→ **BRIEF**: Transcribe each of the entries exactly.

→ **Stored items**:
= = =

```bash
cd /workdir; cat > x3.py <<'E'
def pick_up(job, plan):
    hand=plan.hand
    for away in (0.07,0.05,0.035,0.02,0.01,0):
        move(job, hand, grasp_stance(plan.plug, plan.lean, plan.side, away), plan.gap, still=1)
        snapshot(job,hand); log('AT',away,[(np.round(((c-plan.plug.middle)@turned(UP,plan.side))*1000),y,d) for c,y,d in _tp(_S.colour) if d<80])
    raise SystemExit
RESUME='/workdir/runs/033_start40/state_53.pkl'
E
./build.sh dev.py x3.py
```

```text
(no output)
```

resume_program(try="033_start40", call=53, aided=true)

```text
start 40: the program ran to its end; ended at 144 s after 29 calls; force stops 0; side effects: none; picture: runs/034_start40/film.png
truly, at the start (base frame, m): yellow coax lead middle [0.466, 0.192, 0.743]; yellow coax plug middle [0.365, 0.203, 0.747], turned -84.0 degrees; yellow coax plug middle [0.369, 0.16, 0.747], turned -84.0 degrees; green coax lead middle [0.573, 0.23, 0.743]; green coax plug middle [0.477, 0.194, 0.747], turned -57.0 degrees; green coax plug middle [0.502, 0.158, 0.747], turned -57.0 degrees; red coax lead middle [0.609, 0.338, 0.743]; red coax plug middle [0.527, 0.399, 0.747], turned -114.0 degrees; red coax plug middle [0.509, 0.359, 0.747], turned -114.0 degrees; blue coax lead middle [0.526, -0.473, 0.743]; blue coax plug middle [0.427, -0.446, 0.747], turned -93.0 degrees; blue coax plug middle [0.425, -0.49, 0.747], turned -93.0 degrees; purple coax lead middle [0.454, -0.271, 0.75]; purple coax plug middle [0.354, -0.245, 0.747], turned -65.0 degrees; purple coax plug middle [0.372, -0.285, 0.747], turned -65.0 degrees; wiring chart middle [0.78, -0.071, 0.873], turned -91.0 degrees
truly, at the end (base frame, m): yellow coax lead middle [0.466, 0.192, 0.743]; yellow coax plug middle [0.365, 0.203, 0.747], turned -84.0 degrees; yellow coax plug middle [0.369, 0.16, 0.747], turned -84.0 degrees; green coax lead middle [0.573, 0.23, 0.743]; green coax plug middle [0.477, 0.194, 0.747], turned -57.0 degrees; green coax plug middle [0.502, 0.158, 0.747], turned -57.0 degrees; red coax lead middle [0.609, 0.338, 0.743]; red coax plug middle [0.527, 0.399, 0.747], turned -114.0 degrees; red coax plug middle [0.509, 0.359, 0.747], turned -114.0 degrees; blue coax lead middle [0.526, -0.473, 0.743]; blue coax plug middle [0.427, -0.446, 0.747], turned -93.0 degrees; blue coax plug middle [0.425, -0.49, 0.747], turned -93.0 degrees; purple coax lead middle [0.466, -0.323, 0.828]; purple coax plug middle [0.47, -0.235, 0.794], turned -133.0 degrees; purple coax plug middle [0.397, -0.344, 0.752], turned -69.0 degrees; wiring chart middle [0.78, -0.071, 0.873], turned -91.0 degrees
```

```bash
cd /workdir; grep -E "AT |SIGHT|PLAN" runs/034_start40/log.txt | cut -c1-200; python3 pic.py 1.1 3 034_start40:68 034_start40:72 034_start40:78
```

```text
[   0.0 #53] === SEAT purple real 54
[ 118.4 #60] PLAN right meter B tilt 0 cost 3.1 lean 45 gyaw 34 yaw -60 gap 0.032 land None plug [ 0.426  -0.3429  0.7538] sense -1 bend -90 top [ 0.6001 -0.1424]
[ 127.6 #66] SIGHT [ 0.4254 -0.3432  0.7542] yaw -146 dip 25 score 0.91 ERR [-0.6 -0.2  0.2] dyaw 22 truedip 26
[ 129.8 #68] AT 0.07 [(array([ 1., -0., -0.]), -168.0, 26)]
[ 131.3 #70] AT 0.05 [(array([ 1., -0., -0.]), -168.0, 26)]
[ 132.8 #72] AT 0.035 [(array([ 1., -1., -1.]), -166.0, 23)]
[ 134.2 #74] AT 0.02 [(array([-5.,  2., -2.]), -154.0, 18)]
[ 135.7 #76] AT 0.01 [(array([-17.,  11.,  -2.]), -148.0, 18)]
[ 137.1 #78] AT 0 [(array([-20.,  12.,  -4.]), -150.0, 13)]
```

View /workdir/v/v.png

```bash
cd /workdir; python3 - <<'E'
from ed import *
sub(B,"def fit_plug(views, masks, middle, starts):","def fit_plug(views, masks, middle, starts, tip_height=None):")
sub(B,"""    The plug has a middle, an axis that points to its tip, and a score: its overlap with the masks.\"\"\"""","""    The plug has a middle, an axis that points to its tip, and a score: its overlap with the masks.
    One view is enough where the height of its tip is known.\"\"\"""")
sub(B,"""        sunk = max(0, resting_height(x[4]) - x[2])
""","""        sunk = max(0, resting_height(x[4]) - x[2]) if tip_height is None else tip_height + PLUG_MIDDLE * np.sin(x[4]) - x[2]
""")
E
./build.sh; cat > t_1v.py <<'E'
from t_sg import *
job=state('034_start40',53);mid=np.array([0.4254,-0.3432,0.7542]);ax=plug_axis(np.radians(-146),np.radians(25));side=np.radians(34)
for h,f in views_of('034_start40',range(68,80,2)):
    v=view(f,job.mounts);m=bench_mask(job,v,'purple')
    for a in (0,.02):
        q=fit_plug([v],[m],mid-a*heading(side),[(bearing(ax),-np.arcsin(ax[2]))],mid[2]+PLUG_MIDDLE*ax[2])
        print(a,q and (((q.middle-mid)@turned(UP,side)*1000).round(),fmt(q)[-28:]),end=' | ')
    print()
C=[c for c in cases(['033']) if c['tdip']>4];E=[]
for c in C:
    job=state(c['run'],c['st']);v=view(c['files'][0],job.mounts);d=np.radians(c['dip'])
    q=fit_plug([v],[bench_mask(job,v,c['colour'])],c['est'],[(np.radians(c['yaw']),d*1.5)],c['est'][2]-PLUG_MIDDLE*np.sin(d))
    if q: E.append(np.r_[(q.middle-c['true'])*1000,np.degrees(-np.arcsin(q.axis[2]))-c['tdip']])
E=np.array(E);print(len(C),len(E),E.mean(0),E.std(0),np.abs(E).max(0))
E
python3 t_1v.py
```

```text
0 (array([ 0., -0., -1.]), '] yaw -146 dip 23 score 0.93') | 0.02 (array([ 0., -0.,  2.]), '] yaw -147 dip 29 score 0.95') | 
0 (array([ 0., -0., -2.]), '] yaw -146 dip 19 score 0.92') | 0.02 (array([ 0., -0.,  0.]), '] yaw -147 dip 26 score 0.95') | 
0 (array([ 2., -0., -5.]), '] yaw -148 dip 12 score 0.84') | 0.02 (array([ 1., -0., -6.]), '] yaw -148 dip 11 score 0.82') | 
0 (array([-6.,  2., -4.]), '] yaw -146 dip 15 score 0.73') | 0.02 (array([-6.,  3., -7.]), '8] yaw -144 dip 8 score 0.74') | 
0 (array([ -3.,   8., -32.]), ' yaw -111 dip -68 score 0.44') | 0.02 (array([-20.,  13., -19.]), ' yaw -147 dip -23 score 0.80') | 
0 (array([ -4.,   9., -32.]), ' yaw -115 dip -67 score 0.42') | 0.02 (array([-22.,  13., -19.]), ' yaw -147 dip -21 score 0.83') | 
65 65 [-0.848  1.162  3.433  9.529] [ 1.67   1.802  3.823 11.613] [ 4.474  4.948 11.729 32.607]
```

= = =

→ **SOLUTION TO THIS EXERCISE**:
```bash
cd /workdir; cat > x3.py <<'E'
def pick_up(job, plan):
    hand=plan.hand
    for away in (0.07,0.05,0.035,0.02,0.01,0):
        move(job, hand, grasp_stance(plan.plug, plan.lean, plan.side, away), plan.gap, still=1)
        snapshot(job,hand); log('AT',away,[(np.round(((c-plan.plug.middle)@turned(UP,plan.side))*1000),y,d) for c,y,d in _tp(_S.colour) if d<80])
    raise SystemExit
RESUME='/workdir/runs/033_start40/state_53.pkl'
E
./build.sh dev.py x3.py
```

```text
(no output)
```

resume_program(try="033_start40", call=53, aided=true)

```text
start 40: the program ran to its end; ended at 144 s after 29 calls; force stops 0; side effects: none; picture: runs/034_start40/film.png
truly, at the start (base frame, m): yellow coax lead middle [0.466, 0.192, 0.743]; yellow coax plug middle [0.365, 0.203, 0.747], turned -84.0 degrees; yellow coax plug middle [0.369, 0.16, 0.747], turned -84.0 degrees; green coax lead middle [0.573, 0.23, 0.743]; green coax plug middle [0.477, 0.194, 0.747], turned -57.0 degrees; green coax plug middle [0.502, 0.158, 0.747], turned -57.0 degrees; red coax lead middle [0.609, 0.338, 0.743]; red coax plug middle [0.527, 0.399, 0.747], turned -114.0 degrees; red coax plug middle [0.509, 0.359, 0.747], turned -114.0 degrees; blue coax lead middle [0.526, -0.473, 0.743]; blue coax plug middle [0.427, -0.446, 0.747], turned -93.0 degrees; blue coax plug middle [0.425, -0.49, 0.747], turned -93.0 degrees; purple coax lead middle [0.454, -0.271, 0.75]; purple coax plug middle [0.354, -0.245, 0.747], turned -65.0 degrees; purple coax plug middle [0.372, -0.285, 0.747], turned -65.0 degrees; wiring chart middle [0.78, -0.071, 0.873], turned -91.0 degrees
truly, at the end (base frame, m): yellow coax lead middle [0.466, 0.192, 0.743]; yellow coax plug middle [0.365, 0.203, 0.747], turned -84.0 degrees; yellow coax plug middle [0.369, 0.16, 0.747], turned -84.0 degrees; green coax lead middle [0.573, 0.23, 0.743]; green coax plug middle [0.477, 0.194, 0.747], turned -57.0 degrees; green coax plug middle [0.502, 0.158, 0.747], turned -57.0 degrees; red coax lead middle [0.609, 0.338, 0.743]; red coax plug middle [0.527, 0.399, 0.747], turned -114.0 degrees; red coax plug middle [0.509, 0.359, 0.747], turned -114.0 degrees; blue coax lead middle [0.526, -0.473, 0.743]; blue coax plug middle [0.427, -0.446, 0.747], turned -93.0 degrees; blue coax plug middle [0.425, -0.49, 0.747], turned -93.0 degrees; purple coax lead middle [0.466, -0.323, 0.828]; purple coax plug middle [0.47, -0.235, 0.794], turned -133.0 degrees; purple coax plug middle [0.397, -0.344, 0.752], turned -69.0 degrees; wiring chart middle [0.78, -0.071, 0.873], turned -91.0 degrees
```

```bash
cd /workdir; grep -E "AT |SIGHT|PLAN" runs/034_start40/log.txt | cut -c1-200; python3 pic.py 1.1 3 034_start40:68 034_start40:72 034_start40:78
```

```text
[   0.0 #53] === SEAT purple real 54
[ 118.4 #60] PLAN right meter B tilt 0 cost 3.1 lean 45 gyaw 34 yaw -60 gap 0.032 land None plug [ 0.426  -0.3429  0.7538] sense -1 bend -90 top [ 0.6001 -0.1424]
[ 127.6 #66] SIGHT [ 0.4254 -0.3432  0.7542] yaw -146 dip 25 score 0.91 ERR [-0.6 -0.2  0.2] dyaw 22 truedip 26
[ 129.8 #68] AT 0.07 [(array([ 1., -0., -0.]), -168.0, 26)]
[ 131.3 #70] AT 0.05 [(array([ 1., -0., -0.]), -168.0, 26)]
[ 132.8 #72] AT 0.035 [(array([ 1., -1., -1.]), -166.0, 23)]
[ 134.2 #74] AT 0.02 [(array([-5.,  2., -2.]), -154.0, 18)]
[ 135.7 #76] AT 0.01 [(array([-17.,  11.,  -2.]), -148.0, 18)]
[ 137.1 #78] AT 0 [(array([-20.,  12.,  -4.]), -150.0, 13)]
```

View /workdir/v/v.png

```bash
cd /workdir; python3 - <<'E'
from ed import *
sub(B,"def fit_plug(views, masks, middle, starts):","def fit_plug(views, masks, middle, starts, tip_height=None):")
sub(B,"""    The plug has a middle, an axis that points to its tip, and a score: its overlap with the masks.\"\"\"""","""    The plug has a middle, an axis that points to its tip, and a score: its overlap with the masks.
    One view is enough where the height of its tip is known.\"\"\"""")
sub(B,"""        sunk = max(0, resting_height(x[4]) - x[2])
""","""        sunk = max(0, resting_height(x[4]) - x[2]) if tip_height is None else tip_height + PLUG_MIDDLE * np.sin(x[4]) - x[2]
""")
E
./build.sh; cat > t_1v.py <<'E'
from t_sg import *
job=state('034_start40',53);mid=np.array([0.4254,-0.3432,0.7542]);ax=plug_axis(np.radians(-146),np.radians(25));side=np.radians(34)
for h,f in views_of('034_start40',range(68,80,2)):
    v=view(f,job.mounts);m=bench_mask(job,v,'purple')
    for a in (0,.02):
        q=fit_plug([v],[m],mid-a*heading(side),[(bearing(ax),-np.arcsin(ax[2]))],mid[2]+PLUG_MIDDLE*ax[2])
        print(a,q and (((q.middle-mid)@turned(UP,side)*1000).round(),fmt(q)[-28:]),end=' | ')
    print()
C=[c for c in cases(['033']) if c['tdip']>4];E=[]
for c in C:
    job=state(c['run'],c['st']);v=view(c['files'][0],job.mounts);d=np.radians(c['dip'])
    q=fit_plug([v],[bench_mask(job,v,c['colour'])],c['est'],[(np.radians(c['yaw']),d*1.5)],c['est'][2]-PLUG_MIDDLE*np.sin(d))
    if q: E.append(np.r_[(q.middle-c['true'])*1000,np.degrees(-np.arcsin(q.axis[2]))-c['tdip']])
E=np.array(E);print(len(C),len(E),E.mean(0),E.std(0),np.abs(E).max(0))
E
python3 t_1v.py
```

```text
0 (array([ 0., -0., -1.]), '] yaw -146 dip 23 score 0.93') | 0.02 (array([ 0., -0.,  2.]), '] yaw -147 dip 29 score 0.95') | 
0 (array([ 0., -0., -2.]), '] yaw -146 dip 19 score 0.92') | 0.02 (array([ 0., -0.,  0.]), '] yaw -147 dip 26 score 0.95') | 
0 (array([ 2., -0., -5.]), '] yaw -148 dip 12 score 0.84') | 0.02 (array([ 1., -0., -6.]), '] yaw -148 dip 11 score 0.82') | 
0 (array([-6.,  2., -4.]), '] yaw -146 dip 15 score 0.73') | 0.02 (array([-6.,  3., -7.]), '8] yaw -144 dip 8 score 0.74') | 
0 (array([ -3.,   8., -32.]), ' yaw -111 dip -68 score 0.44') | 0.02 (array([-20.,  13., -19.]), ' yaw -147 dip -23 score 0.80') | 
0 (array([ -4.,   9., -32.]), ' yaw -115 dip -67 score 0.42') | 0.02 (array([-22.,  13., -19.]), ' yaw -147 dip -21 score 0.83') | 
65 65 [-0.848  1.162  3.433  9.529] [ 1.67   1.802  3.823 11.613] [ 4.474  4.948 11.729 32.607]
```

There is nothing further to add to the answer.